Maximum
Swine
Marketing Ltd. Newsletter
Hog Commentary for
February 21st, 2006
Hog
Markets
Cash hog prices performed well over the week adding to recent
gains in both regional and national markets. The ISM region
posted cash bids of $2.00 US per cwt over a week earlier with
the national average gaining $3.35 capturing some of the lag
effect of the previous week.
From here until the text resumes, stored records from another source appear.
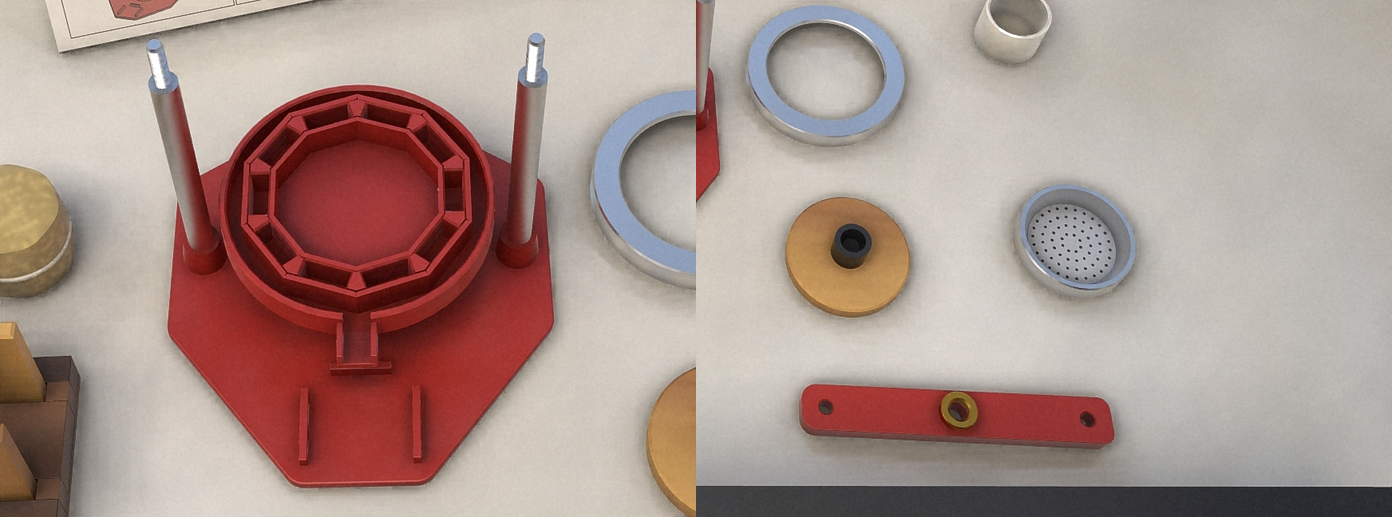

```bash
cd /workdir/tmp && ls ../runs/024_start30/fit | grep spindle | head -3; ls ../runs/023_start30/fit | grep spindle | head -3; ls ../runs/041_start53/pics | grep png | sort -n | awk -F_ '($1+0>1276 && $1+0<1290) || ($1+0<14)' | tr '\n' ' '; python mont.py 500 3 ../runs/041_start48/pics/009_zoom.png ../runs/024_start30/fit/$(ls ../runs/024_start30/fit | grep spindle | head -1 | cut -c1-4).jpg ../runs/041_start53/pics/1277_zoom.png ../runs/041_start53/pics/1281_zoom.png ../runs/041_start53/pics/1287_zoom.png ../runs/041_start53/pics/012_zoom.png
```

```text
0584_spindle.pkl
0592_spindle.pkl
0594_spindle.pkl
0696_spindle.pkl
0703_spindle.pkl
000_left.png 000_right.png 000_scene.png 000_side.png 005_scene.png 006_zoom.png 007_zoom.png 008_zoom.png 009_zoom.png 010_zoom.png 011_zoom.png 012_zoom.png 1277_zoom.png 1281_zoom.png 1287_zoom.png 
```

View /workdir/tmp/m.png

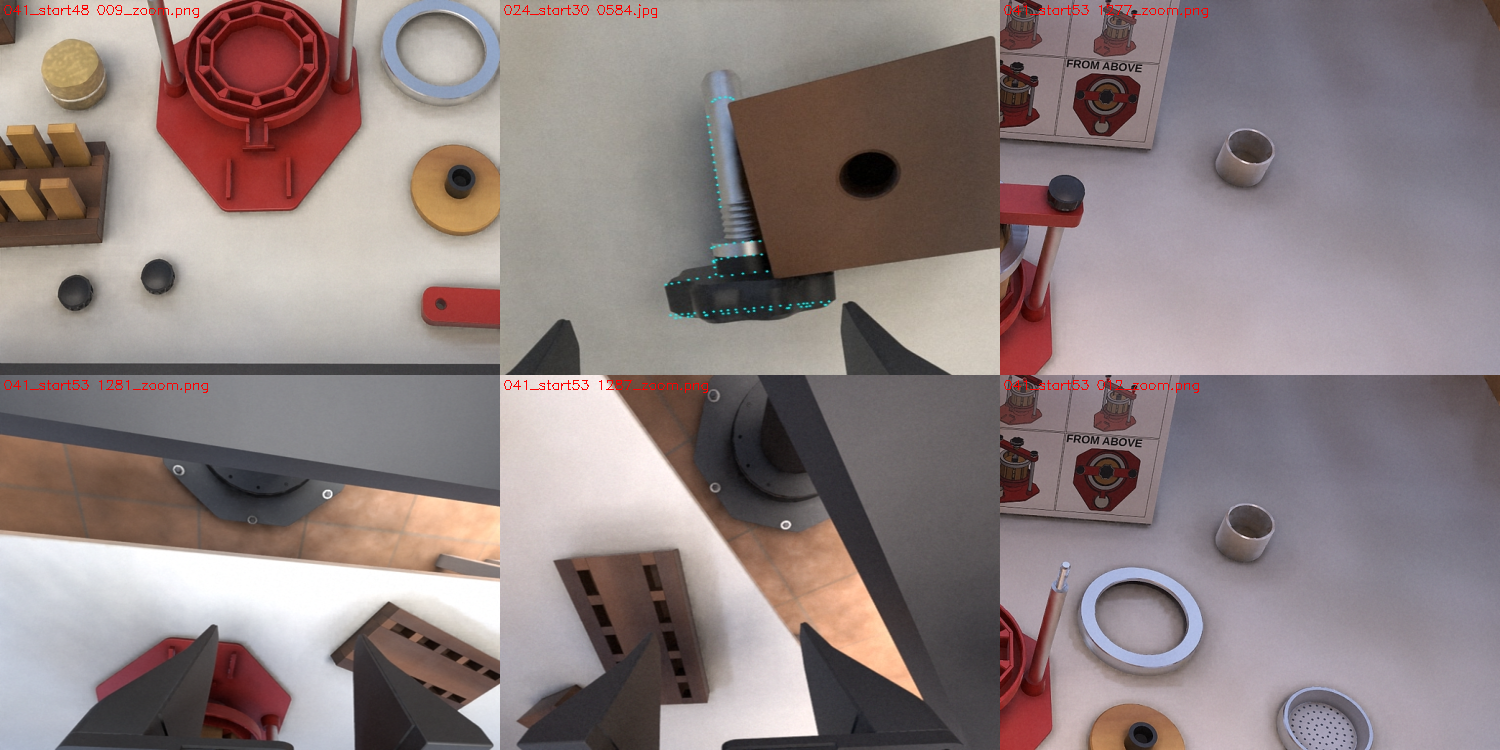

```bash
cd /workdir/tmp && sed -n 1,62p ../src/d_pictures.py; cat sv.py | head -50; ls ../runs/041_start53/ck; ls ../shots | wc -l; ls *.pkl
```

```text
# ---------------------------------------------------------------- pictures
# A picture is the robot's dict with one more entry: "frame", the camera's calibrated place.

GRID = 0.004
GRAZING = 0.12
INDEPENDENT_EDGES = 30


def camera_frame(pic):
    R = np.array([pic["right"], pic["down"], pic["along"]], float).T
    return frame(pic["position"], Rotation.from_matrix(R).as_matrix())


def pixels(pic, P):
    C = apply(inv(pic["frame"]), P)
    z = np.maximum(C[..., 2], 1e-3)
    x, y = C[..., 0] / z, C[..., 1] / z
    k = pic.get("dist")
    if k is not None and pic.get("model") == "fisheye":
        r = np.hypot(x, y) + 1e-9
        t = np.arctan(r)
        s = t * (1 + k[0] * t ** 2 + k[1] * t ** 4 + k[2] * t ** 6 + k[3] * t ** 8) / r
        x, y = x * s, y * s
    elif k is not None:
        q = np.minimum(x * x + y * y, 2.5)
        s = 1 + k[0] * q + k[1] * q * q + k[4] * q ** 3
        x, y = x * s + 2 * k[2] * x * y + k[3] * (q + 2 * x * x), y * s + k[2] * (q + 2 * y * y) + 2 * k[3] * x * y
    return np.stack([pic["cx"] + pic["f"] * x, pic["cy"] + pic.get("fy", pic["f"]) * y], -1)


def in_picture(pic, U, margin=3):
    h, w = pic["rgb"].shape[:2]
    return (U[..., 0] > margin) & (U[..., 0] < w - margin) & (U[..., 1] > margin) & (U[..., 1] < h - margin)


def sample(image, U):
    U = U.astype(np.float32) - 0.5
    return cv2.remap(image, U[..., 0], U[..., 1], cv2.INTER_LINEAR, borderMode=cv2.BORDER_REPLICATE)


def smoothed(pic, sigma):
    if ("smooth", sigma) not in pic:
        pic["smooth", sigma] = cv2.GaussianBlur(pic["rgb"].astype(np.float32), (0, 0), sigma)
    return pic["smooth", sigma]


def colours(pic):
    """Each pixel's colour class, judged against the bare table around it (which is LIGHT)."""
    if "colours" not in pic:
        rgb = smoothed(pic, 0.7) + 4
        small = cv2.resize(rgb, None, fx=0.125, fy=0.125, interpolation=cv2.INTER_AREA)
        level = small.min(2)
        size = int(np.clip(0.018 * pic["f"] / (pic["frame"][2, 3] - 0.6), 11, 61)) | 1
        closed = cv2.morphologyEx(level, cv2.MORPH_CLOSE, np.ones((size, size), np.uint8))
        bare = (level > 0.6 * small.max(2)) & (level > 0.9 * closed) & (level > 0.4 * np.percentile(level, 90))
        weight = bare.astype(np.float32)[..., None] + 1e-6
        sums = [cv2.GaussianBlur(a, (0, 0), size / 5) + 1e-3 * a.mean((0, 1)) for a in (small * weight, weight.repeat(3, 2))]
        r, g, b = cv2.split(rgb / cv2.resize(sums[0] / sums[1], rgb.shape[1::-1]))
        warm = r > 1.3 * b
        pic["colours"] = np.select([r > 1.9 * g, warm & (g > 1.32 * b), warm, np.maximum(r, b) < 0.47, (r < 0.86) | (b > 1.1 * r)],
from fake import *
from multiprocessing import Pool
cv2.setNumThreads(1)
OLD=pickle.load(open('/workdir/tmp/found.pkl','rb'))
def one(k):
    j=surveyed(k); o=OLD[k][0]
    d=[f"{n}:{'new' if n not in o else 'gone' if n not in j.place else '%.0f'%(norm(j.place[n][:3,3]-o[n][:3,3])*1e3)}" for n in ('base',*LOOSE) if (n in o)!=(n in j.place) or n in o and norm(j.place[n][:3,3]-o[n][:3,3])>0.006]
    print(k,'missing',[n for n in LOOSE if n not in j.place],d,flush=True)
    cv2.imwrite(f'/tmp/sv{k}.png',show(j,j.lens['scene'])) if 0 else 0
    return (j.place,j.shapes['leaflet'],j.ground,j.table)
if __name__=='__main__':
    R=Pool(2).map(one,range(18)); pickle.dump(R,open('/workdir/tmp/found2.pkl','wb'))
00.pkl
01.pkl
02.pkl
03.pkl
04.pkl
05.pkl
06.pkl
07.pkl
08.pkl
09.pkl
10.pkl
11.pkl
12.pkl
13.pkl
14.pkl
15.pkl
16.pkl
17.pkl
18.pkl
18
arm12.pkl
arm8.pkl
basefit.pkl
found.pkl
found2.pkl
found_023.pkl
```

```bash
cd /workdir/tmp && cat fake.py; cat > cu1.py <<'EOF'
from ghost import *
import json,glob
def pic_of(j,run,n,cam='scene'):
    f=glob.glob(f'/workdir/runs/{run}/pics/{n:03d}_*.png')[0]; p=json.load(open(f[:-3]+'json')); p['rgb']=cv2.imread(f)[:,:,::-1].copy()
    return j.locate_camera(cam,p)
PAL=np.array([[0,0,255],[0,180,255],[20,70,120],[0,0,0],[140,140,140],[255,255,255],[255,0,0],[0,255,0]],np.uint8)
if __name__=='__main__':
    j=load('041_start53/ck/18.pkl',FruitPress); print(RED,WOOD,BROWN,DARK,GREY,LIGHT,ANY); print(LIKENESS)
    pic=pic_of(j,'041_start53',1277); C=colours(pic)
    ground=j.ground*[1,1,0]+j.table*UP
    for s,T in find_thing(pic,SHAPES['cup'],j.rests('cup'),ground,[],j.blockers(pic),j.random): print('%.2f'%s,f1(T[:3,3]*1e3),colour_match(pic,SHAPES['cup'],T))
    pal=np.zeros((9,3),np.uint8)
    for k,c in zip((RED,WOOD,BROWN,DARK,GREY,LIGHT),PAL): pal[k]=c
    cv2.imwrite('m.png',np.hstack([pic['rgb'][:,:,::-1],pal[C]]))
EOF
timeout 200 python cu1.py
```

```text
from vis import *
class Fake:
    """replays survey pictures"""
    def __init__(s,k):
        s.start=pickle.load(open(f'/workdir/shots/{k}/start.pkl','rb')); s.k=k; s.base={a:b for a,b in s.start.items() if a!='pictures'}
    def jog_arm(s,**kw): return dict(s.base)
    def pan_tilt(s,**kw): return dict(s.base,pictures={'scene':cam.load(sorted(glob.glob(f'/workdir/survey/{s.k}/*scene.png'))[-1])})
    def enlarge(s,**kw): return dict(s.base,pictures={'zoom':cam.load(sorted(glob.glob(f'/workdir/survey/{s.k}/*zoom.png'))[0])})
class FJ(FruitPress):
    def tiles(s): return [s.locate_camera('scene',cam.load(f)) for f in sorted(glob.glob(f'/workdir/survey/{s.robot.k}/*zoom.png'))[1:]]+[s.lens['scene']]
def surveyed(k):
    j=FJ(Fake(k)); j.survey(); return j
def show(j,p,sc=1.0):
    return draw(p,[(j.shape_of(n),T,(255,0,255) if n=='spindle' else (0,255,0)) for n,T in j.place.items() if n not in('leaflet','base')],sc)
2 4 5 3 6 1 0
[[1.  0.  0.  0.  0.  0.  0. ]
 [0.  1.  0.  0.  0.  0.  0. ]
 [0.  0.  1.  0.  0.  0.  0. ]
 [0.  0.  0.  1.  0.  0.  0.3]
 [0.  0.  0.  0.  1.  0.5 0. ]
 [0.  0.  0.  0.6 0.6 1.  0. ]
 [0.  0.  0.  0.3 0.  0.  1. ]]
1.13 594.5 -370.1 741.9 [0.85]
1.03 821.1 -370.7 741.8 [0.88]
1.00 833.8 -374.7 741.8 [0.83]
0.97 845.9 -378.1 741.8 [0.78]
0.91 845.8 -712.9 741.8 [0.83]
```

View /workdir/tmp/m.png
Impressive moves in the cutout
have allowed for the gains in cash as US packers appear to have
positive margins with the current spread between meat prices
and live hog values. Also supportive to the cash has been the
sharply reduced kill levels which totaled 1.978 M, 1.5% below
last week and 4.7% below the equivalent marketing week last
year. Disease issues in major hog producing regions of Canada
and the Midwest have been marked as a reason for the reduced
marketing of the last week.
Lean hog futures had a similar performance to cash this week
posting gains in all 2006 contracts. Although prices were higher
than a week earlier futures experienced a high level of volatility
trading limit down during last Wednesday’s session due
to a $4.00 US drop in cash reported that morning. A recovery
Thursday and Friday allowed prices to settle higher with packers
unsuccessful in trying to devalue the price of live hogs. Weights
and slaughter levels continue to fall adding to the positive
tone in the lean hog market which once again looks to begin
a seasonal rally over the next 2-3 months.
Feed Markets
Cash soymeal prices were slightly higher this past week and
carried a firm tone into the long weekend as forecasts in South
America remain hot and dry. Although soybean crops in Brazil
and Argentina are currently under heat stress the growing season
in general has been slightly better than average. The spread
of bird flu across Europe has been able to keep weather threats
in check causing lower trade in overnight markets with France
reporting their first case of the disease over the weekend.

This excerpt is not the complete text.